COLUMN | Fake Bake

I’ve developed a new addiction. Tuesday nights see me glued to people making cakes on BBC2. I know it’s ridiculous and that The Great British Bake Off has been going for years but I’m a late adopter with most things.

Technology is a prime example. I didn’t get a mobile phone till well into the 2000s and only then under duress. I don’t have an iPad, shudder at Kindles and am ‘appy being app-less. I don’t want more electronic devices taking over my life. I’m already bombarded with technology at work. I want note books made of paper, not tungsten and books that smell of fusty old age which crinkle in my hands rather than a little electronic square with a backlit display and a smell of electronics.
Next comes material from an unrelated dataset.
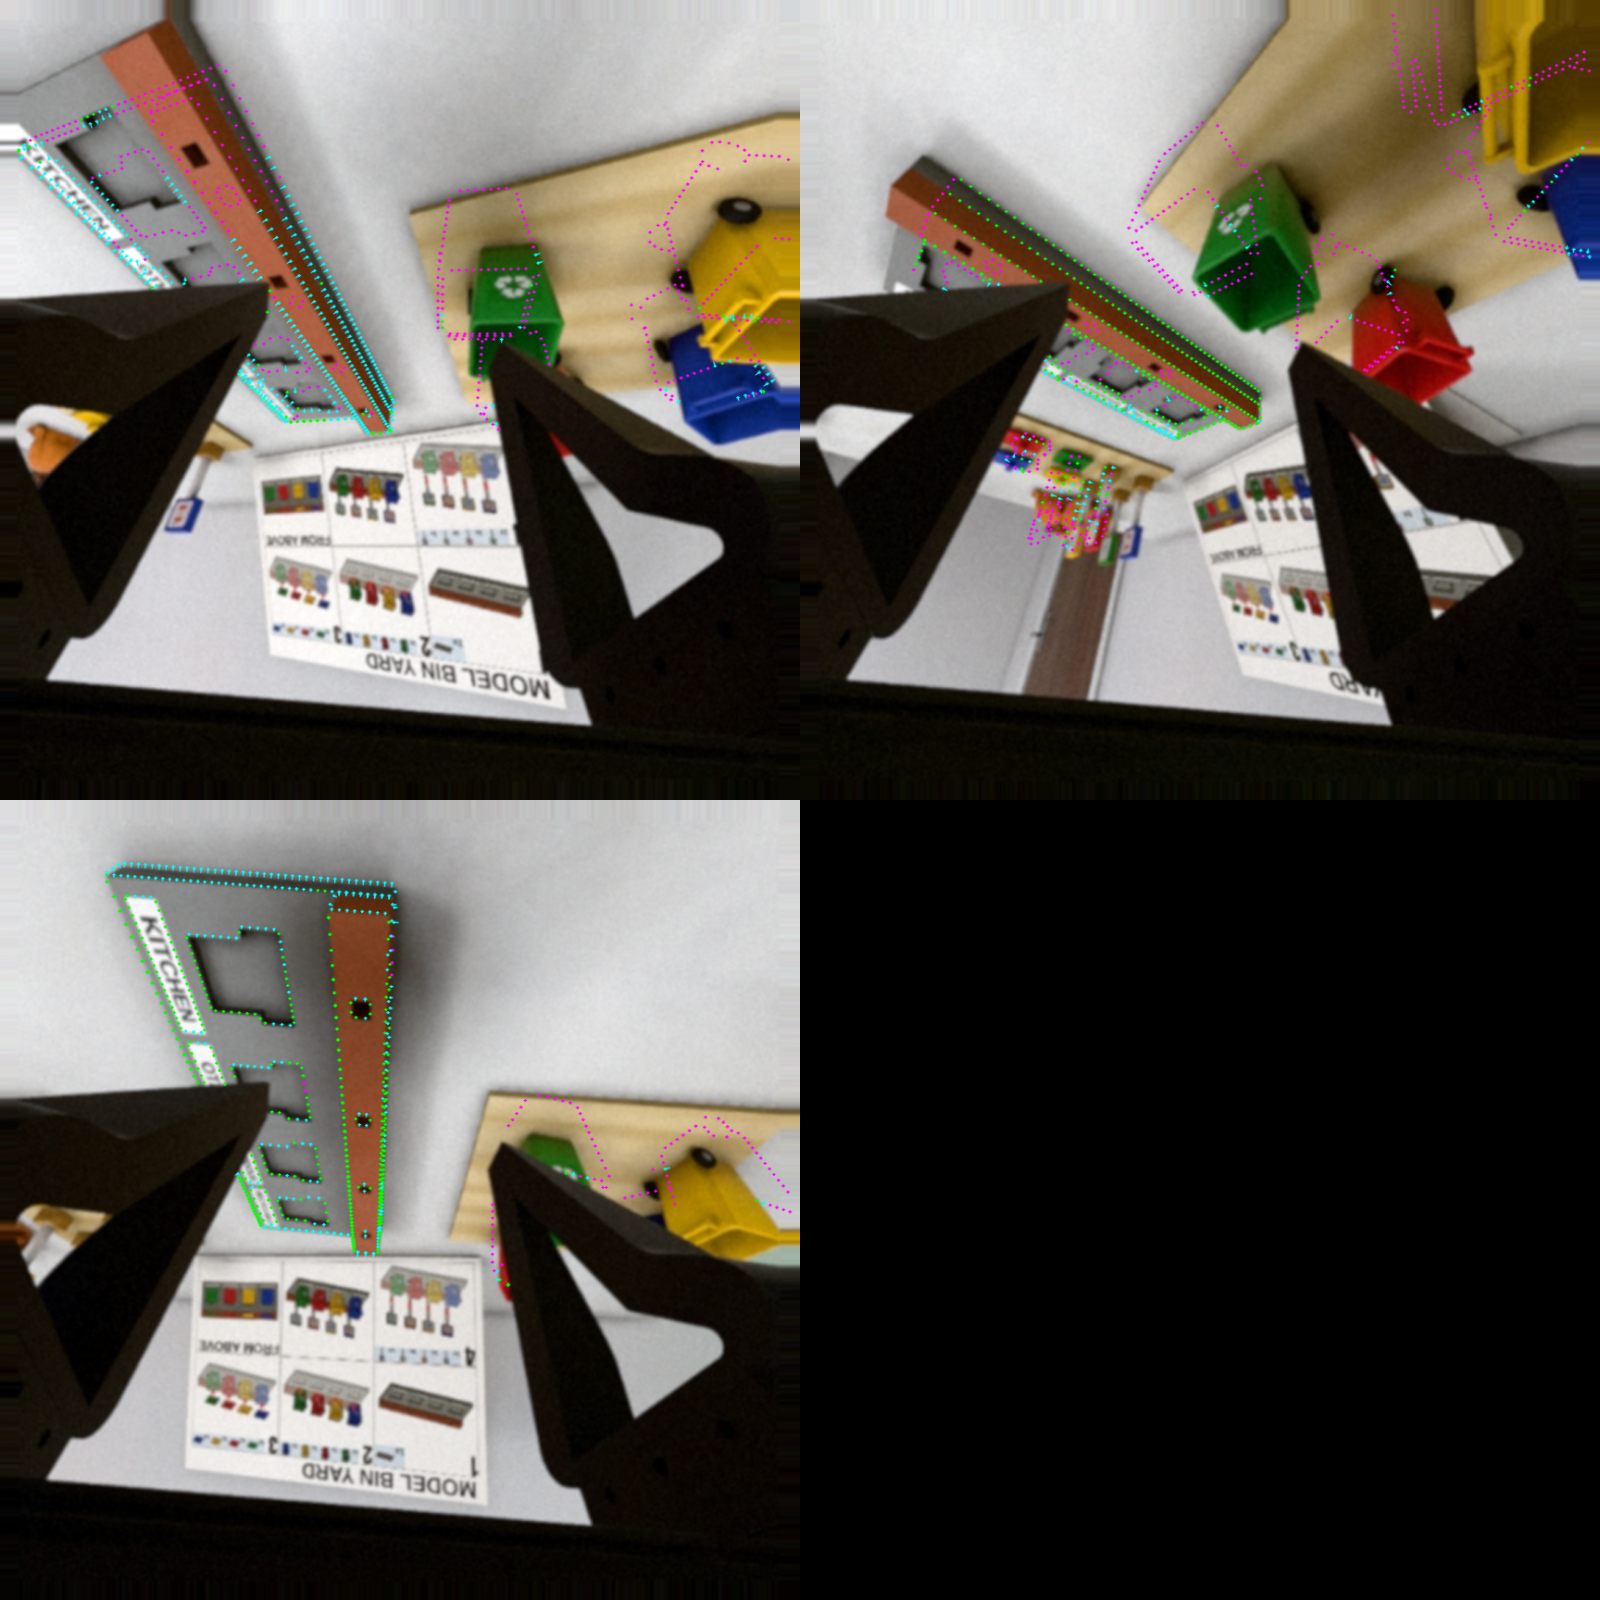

I also don’t understand cookery programs, generally. I hate watching the latest personality who seems to have cunningly developed their traits to order by a PR company, throwing herbs in the air and shouting in Mockney-Cockney, sporting some contrived eccentricity or preparing a meal in full evening dress whilst looking like they’re dying to munch down on your nether regions. The whole idea of watching someone cook bores me senseless. If I wanted to watch housework, I’d prefer a dusting show. Dusting is very soothing and purposeful. Until they bring back Fanny Craddock and her evil snobbish persona I intend to steer clear of cookery shows. I may wait a while unless they can clone Fanny, as she’s long dead.

It’s not Paul Hollywood either. He might be some people’s idea of a silver-fox but he’s not mine. I find him slightly irritating and although I don’t mind chunky or well built men, he doesn’t thrill me. Maybe it’s those elaborate collared shirts, maybe his constant moaning about the texture of cakes.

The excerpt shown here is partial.